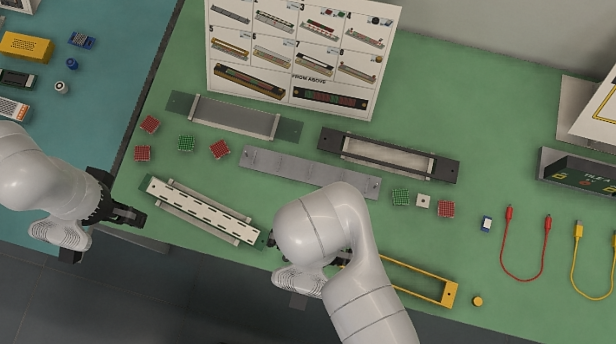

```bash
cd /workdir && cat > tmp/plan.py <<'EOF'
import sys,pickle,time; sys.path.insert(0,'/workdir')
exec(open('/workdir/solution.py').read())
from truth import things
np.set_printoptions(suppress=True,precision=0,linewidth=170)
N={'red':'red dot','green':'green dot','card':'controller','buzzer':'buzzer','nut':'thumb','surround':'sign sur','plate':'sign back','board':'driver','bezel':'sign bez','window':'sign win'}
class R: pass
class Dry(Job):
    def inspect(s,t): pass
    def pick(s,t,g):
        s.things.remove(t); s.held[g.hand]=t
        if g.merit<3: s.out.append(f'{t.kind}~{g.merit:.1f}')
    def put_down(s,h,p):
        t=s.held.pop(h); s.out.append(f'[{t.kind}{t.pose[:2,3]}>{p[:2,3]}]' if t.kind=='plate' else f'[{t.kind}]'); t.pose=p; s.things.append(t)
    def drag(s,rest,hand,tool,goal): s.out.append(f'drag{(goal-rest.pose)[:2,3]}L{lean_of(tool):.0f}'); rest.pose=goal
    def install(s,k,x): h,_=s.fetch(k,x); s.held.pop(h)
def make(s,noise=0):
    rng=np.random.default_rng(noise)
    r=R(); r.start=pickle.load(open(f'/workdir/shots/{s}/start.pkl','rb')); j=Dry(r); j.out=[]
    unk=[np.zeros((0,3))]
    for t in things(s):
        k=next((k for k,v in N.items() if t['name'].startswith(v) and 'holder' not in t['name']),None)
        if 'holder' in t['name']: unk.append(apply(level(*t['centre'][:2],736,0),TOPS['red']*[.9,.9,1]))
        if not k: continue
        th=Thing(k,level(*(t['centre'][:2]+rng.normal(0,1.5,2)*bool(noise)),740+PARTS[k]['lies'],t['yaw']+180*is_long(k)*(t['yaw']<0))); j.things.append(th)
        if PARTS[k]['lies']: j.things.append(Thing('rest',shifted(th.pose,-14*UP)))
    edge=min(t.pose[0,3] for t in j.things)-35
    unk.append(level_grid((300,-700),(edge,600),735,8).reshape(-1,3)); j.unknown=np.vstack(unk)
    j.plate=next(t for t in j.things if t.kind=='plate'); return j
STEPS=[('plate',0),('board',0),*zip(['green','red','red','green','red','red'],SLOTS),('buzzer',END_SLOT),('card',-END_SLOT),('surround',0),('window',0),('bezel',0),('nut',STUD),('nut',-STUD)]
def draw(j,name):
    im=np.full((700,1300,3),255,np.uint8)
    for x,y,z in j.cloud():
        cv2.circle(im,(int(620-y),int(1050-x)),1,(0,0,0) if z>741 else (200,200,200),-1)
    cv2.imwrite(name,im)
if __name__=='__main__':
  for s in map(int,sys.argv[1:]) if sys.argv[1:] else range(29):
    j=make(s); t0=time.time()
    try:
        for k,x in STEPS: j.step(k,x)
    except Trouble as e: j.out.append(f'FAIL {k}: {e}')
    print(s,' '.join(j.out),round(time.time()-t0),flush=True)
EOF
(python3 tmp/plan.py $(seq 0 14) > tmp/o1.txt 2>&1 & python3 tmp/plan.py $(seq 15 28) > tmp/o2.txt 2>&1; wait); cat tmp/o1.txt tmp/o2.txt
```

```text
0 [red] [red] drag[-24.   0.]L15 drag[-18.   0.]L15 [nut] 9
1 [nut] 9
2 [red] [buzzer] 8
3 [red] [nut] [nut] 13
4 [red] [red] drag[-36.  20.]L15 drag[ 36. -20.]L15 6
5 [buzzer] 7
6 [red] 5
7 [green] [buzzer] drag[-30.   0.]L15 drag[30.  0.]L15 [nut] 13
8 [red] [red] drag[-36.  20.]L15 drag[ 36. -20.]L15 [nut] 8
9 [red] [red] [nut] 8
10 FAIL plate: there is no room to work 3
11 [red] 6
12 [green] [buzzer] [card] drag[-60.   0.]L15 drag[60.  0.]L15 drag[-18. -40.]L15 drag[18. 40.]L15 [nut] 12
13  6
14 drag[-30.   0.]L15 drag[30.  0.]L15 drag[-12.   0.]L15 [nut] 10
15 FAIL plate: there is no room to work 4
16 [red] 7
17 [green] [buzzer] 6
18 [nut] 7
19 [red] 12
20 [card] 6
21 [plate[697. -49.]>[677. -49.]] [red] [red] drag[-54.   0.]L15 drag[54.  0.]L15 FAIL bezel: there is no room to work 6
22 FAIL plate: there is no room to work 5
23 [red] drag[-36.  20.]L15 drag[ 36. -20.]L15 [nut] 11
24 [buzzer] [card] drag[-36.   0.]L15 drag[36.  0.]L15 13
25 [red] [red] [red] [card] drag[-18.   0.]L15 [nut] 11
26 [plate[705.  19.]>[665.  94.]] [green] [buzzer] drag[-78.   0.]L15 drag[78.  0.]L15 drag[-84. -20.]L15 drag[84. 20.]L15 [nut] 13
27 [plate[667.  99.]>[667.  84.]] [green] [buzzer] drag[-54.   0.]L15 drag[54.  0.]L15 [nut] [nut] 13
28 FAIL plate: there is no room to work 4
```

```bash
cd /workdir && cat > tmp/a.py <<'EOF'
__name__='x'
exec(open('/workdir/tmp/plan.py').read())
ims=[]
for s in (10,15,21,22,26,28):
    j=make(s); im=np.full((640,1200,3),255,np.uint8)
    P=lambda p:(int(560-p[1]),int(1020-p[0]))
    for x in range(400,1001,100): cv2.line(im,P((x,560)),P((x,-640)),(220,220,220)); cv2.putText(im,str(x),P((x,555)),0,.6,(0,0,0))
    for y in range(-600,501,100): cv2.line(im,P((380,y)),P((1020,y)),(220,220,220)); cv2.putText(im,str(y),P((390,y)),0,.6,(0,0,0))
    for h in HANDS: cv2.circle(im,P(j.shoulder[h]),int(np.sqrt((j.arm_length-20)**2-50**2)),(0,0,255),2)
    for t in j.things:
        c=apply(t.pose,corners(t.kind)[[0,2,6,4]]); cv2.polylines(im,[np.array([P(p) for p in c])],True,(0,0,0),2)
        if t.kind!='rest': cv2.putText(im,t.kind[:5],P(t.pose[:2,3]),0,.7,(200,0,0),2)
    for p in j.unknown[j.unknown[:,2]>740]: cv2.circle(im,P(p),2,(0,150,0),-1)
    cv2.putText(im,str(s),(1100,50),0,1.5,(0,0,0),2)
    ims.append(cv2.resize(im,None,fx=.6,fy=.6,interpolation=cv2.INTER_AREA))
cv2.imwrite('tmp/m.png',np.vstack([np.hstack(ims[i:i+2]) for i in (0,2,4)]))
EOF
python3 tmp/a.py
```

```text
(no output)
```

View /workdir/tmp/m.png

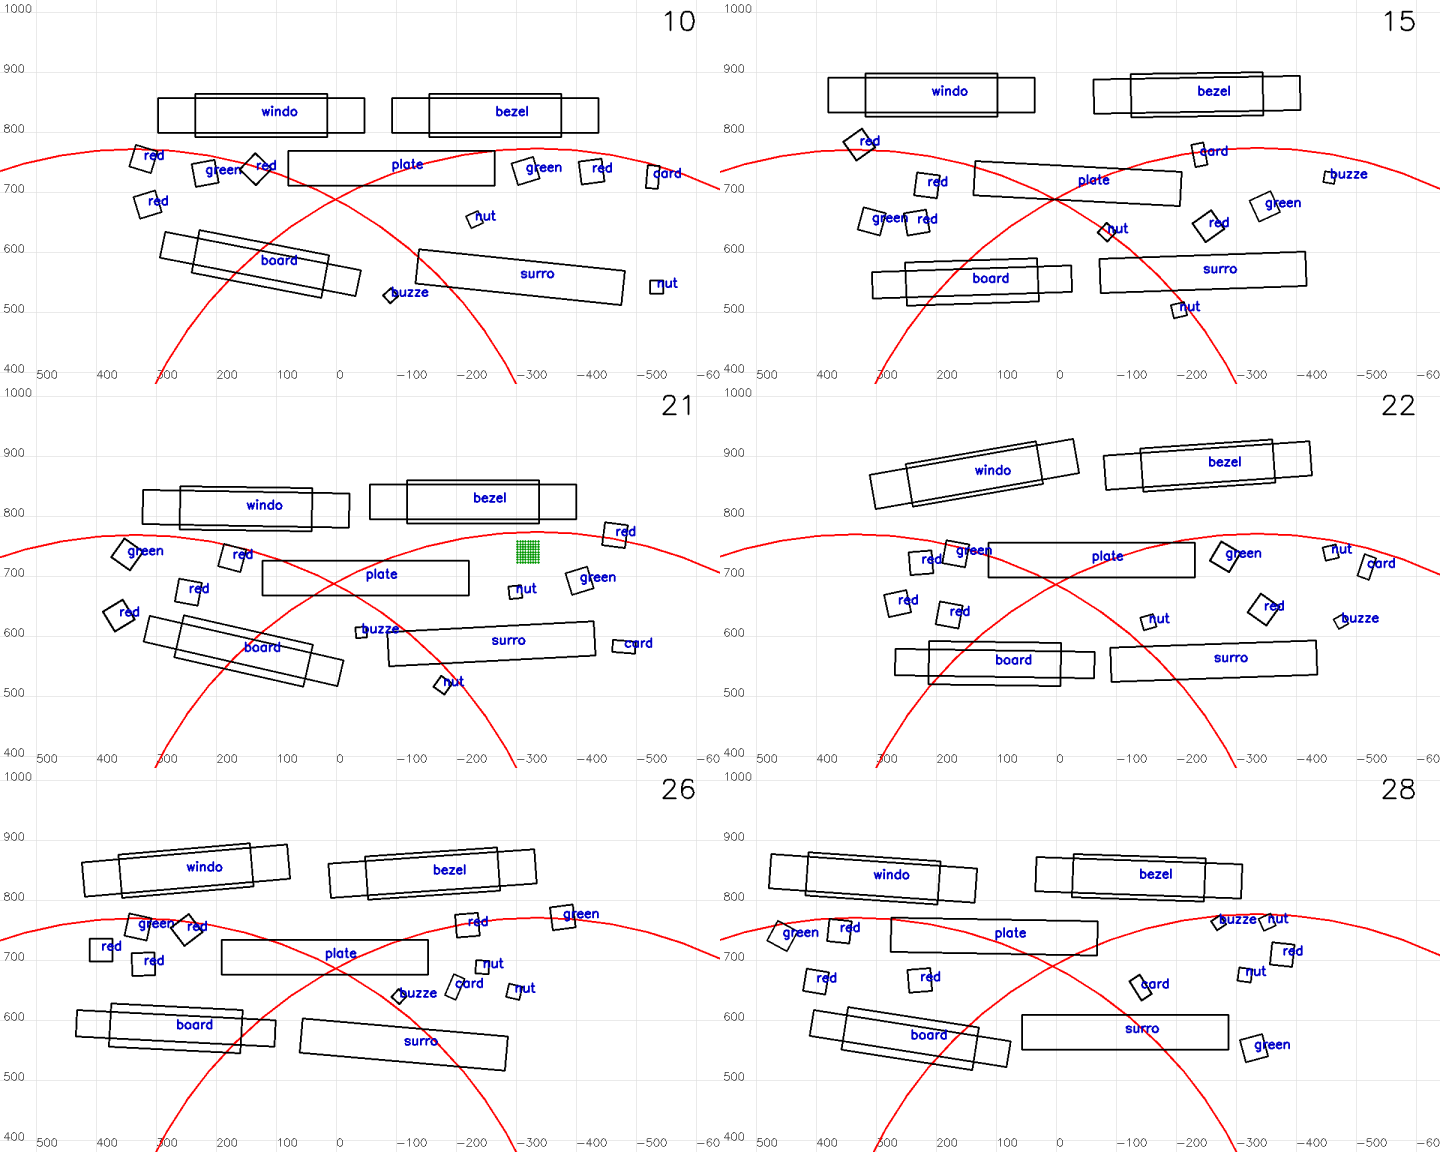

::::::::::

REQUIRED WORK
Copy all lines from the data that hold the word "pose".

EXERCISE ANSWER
        t=s.held.pop(h); s.out.append(f'[{t.kind}{t.pose[:2,3]}>{p[:2,3]}]' if t.kind=='plate' else f'[{t.kind}]'); t.pose=p; s.things.append(t)
    def drag(s,rest,hand,tool,goal): s.out.append(f'drag{(goal-rest.pose)[:2,3]}L{lean_of(tool):.0f}'); rest.pose=goal
        if PARTS[k]['lies']: j.things.append(Thing('rest',shifted(th.pose,-14*UP)))
    edge=min(t.pose[0,3] for t in j.things)-35
        c=apply(t.pose,corners(t.kind)[[0,2,6,4]]); cv2.polylines(im,[np.array([P(p) for p in c])],True,(0,0,0),2)
        if t.kind!='rest': cv2.putText(im,t.kind[:5],P(t.pose[:2,3]),0,.7,(200,0,0),2)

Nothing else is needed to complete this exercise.